- Film poster
- 風前の灯
- Directed by: Keisuke Kinoshita
- Written by: Keisuke Kinoshita
- Produced by: Ryōtarō Kuwata
- Starring: Hideko Takamine; Keiji Sada;
- Cinematography: Hiroshi Kusuda
- Edited by: Yoshi Sugihara
- Music by: Chūji Kinoshita
- Production company: Shochiku
- Distributed by: Shochiku
- Release date: 1 December 1957 (Japan);
- Running time: 79 minutes
- Country: Japan
- Language: Japanese

= Danger Stalks Near =

1957 Japanese film

Danger Stalks Near A Candle in the Wind (風前の灯) is a 1957 Japanese comedy film written and directed by Keisuke Kinoshita.

==Plot==
Three young hoodlums intend to rob the home of the Satō family which lies isolated in the outskirts of Tokyo.
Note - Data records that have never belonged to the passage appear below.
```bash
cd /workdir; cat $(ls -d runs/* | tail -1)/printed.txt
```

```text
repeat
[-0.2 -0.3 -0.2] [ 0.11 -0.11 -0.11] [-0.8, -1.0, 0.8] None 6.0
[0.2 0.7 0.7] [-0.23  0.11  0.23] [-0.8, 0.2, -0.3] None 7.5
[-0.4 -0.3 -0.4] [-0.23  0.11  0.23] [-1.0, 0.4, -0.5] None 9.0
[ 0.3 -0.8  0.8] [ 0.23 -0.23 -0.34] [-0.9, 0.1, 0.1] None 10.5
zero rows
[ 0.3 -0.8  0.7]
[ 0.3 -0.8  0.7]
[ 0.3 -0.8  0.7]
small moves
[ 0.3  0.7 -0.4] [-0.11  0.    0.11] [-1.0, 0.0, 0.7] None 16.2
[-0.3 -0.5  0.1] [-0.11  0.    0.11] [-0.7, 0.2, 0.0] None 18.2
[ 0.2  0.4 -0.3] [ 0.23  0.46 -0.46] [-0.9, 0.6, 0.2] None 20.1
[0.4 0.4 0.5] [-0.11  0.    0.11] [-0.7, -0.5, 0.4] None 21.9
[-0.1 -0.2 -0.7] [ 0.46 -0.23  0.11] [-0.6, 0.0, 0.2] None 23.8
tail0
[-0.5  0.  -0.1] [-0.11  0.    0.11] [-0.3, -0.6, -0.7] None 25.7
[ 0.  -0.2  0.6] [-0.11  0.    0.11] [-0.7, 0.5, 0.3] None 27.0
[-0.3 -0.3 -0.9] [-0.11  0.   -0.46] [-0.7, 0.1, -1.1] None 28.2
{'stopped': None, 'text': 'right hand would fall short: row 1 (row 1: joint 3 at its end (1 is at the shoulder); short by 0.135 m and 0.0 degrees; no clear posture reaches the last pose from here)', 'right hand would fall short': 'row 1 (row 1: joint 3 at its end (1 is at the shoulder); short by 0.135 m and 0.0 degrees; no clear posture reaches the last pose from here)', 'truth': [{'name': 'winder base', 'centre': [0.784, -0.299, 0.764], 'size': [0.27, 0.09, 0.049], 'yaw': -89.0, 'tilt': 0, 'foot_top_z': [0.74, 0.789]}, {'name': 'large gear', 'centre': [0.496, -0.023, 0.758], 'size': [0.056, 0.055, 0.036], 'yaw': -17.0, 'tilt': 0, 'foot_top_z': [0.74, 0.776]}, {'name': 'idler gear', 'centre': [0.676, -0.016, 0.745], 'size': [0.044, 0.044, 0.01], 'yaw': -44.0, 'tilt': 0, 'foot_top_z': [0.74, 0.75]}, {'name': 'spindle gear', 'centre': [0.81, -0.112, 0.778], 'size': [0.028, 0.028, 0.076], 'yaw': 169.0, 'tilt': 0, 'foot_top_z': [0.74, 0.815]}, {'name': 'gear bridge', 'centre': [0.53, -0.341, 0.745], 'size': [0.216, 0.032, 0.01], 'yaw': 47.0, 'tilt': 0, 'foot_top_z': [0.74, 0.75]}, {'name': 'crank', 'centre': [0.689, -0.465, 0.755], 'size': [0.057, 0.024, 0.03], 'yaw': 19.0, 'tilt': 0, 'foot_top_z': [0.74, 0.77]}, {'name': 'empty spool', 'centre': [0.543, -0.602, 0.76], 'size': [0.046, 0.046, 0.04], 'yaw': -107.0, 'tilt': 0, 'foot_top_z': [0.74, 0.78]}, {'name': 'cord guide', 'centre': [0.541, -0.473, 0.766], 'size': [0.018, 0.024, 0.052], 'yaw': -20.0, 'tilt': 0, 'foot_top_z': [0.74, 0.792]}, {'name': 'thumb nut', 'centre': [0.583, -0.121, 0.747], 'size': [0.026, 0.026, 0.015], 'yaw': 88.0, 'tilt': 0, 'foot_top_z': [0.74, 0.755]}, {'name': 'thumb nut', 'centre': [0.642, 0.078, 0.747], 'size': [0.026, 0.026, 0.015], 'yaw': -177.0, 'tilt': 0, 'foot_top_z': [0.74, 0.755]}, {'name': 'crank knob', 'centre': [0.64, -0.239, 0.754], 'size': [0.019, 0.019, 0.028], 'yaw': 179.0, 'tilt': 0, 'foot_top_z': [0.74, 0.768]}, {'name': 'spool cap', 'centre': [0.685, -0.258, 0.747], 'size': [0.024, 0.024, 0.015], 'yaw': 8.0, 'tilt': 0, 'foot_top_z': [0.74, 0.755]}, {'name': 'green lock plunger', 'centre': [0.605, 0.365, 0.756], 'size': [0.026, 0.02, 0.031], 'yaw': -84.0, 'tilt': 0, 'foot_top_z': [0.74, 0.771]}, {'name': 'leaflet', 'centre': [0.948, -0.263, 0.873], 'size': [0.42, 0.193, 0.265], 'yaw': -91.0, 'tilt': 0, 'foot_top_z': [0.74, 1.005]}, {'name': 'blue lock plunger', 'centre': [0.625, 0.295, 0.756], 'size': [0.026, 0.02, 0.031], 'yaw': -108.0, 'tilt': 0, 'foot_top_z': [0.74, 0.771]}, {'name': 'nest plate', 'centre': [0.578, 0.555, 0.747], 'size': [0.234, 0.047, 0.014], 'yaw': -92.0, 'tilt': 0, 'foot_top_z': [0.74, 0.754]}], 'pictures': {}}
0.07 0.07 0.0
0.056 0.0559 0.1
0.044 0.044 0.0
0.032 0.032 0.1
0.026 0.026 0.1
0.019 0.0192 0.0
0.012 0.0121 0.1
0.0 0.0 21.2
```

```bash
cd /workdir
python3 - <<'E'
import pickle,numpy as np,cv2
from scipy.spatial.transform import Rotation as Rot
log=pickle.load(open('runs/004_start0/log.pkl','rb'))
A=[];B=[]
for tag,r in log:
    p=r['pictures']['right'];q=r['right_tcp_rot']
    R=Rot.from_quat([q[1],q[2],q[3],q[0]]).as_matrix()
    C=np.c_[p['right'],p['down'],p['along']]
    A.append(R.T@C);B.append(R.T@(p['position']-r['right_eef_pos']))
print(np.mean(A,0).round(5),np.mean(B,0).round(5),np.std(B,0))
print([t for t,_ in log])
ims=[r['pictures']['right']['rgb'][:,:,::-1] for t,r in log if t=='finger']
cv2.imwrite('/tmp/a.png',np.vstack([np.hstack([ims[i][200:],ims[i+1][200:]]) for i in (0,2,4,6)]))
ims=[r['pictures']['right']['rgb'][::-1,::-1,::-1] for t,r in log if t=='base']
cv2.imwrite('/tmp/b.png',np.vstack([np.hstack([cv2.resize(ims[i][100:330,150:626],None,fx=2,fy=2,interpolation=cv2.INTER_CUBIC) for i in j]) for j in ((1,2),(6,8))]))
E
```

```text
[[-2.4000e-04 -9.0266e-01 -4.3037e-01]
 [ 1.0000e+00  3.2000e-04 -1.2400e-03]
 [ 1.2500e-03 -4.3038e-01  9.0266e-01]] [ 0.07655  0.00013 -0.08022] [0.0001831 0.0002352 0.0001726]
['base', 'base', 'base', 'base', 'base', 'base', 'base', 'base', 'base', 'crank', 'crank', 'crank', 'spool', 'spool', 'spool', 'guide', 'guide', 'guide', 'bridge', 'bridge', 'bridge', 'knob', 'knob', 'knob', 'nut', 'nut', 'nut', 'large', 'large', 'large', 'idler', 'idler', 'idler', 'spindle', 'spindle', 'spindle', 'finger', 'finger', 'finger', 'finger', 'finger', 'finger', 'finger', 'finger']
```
The trio's plan is thwarted by people endlessly going in and out of the house: housewife Yuriko's sister Sakura tries to borrow money after she's heard that Yuriko and her husband Kaneshige have won in the newspaper lottery, the new lodger fights with his predecessor over the vacant room, and, after various other visitors, the mysterious Akama, who pretends to know Kaneshige from student days, shows up. Akama eventually turns out to be a wanted criminal who demands the Satō's savings, arguing that Tetsu, Kaneshige's mother and owner of the house, embezzled Akama's parents during the war. The police arrive in time to arrest Akama, and the three wannabe burglars give up their plan. During the end titles, Kohei, the most reluctant of the trio, can be spotted making a report at the police station.

==Cast==
- Hideko Takamine as Yuriko Satō
- Keiji Sada as Kaneshige Satō
- Akiko Tamura as Tetsu Satō, Kaneshige's mother
- Toshiko Kobayashi as Sakura, Yuriko's sister
- Kōji Nanbara as Akama

==Reception==
Film historian Donald Richie titled Danger Stalks Near a "delightful and savage little satire" which "shows the suburbs as home of avarice and violence".